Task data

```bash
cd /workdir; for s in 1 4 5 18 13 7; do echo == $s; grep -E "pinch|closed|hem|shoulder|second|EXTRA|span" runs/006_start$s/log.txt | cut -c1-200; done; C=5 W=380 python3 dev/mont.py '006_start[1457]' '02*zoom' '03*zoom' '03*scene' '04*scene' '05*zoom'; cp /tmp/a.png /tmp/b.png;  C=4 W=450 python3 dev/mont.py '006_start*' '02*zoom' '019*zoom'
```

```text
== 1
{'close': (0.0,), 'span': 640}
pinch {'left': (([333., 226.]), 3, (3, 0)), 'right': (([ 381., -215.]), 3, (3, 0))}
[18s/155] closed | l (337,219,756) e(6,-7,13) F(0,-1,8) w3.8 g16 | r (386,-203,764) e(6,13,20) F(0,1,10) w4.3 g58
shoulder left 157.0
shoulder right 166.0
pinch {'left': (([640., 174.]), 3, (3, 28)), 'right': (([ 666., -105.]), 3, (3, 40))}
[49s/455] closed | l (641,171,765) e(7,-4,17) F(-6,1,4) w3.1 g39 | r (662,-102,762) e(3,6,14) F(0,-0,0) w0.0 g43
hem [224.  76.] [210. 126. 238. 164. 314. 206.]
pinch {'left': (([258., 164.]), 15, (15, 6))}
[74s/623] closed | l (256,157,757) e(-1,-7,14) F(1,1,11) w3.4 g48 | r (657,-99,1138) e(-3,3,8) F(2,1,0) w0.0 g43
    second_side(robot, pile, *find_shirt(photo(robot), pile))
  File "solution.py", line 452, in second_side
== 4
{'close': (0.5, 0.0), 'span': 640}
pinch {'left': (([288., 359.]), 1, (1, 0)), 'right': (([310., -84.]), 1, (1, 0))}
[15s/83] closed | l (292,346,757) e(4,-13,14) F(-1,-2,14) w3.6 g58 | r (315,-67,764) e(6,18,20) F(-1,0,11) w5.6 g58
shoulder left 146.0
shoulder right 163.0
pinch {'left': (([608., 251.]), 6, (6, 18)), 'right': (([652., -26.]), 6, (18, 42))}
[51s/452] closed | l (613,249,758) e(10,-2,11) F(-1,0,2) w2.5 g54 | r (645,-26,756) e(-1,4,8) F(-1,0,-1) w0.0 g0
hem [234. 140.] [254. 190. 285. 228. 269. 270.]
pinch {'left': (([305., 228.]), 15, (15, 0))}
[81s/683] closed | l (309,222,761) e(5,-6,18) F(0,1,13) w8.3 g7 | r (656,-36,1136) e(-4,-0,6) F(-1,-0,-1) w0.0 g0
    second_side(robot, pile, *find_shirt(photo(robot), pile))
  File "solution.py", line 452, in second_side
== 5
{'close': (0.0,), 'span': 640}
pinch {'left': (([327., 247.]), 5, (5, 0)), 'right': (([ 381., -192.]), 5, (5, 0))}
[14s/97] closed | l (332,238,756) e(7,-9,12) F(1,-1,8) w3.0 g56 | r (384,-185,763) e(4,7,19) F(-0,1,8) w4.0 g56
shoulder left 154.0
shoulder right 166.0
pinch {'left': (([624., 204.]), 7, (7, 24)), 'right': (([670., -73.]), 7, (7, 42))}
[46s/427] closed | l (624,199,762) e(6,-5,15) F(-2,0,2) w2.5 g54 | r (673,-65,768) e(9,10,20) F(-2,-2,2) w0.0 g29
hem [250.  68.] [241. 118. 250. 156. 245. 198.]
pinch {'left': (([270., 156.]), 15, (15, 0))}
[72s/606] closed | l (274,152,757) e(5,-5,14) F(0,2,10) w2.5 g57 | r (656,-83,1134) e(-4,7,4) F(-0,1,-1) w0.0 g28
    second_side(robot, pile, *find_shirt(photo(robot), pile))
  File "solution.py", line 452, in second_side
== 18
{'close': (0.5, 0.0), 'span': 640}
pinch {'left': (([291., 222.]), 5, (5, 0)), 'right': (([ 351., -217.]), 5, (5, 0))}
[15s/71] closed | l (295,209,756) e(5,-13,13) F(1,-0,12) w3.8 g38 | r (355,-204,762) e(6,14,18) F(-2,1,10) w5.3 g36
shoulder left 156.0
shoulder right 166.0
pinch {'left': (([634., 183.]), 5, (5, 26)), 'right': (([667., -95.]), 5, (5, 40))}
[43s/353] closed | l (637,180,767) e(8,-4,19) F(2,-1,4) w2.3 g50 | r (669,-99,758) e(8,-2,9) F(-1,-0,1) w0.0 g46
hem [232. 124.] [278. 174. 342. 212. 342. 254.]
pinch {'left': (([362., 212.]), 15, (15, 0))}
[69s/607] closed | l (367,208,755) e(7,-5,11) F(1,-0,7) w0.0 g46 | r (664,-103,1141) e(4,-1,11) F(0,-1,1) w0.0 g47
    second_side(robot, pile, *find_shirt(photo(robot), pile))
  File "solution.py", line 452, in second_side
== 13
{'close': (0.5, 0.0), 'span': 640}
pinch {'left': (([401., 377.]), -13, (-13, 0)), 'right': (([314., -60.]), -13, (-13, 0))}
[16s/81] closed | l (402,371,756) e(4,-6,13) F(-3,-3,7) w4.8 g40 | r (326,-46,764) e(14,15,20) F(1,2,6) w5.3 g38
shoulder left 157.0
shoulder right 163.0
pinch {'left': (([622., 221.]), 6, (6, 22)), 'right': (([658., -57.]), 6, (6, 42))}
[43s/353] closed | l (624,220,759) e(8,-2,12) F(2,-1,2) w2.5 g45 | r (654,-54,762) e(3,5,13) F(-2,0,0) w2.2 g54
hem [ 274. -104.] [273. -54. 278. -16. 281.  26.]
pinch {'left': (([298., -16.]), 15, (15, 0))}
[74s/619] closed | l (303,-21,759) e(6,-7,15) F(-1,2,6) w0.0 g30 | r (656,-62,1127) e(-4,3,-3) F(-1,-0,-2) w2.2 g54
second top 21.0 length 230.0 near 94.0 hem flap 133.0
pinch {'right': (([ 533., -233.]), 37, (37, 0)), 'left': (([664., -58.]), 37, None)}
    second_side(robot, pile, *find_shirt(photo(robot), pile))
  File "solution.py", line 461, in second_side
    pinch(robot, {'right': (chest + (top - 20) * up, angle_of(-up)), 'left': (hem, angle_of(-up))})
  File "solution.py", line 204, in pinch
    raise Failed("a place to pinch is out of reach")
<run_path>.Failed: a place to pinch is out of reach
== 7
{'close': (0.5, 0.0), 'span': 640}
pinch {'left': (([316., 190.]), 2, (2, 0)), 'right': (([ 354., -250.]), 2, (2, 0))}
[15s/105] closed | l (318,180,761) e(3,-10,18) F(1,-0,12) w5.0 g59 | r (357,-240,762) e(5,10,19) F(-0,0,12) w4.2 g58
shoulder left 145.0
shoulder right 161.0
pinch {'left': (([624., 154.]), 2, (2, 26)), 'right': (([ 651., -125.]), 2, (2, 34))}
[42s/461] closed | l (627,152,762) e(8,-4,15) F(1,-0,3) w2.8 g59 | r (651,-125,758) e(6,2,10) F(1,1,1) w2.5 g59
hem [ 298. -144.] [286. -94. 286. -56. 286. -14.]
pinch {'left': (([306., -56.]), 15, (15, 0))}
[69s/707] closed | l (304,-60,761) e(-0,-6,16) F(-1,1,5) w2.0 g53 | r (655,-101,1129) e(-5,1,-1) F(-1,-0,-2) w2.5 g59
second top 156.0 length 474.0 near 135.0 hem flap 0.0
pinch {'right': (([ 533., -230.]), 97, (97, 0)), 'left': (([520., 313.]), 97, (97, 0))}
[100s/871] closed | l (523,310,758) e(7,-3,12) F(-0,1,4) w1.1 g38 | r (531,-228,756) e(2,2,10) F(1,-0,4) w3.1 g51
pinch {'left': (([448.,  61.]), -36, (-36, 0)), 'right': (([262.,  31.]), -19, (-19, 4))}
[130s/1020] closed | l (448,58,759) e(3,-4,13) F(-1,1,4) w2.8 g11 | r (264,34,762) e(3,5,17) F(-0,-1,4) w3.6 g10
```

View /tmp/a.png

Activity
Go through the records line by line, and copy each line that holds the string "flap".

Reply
second top 21.0 length 230.0 near 94.0 hem flap 133.0
second top 156.0 length 474.0 near 135.0 hem flap 0.0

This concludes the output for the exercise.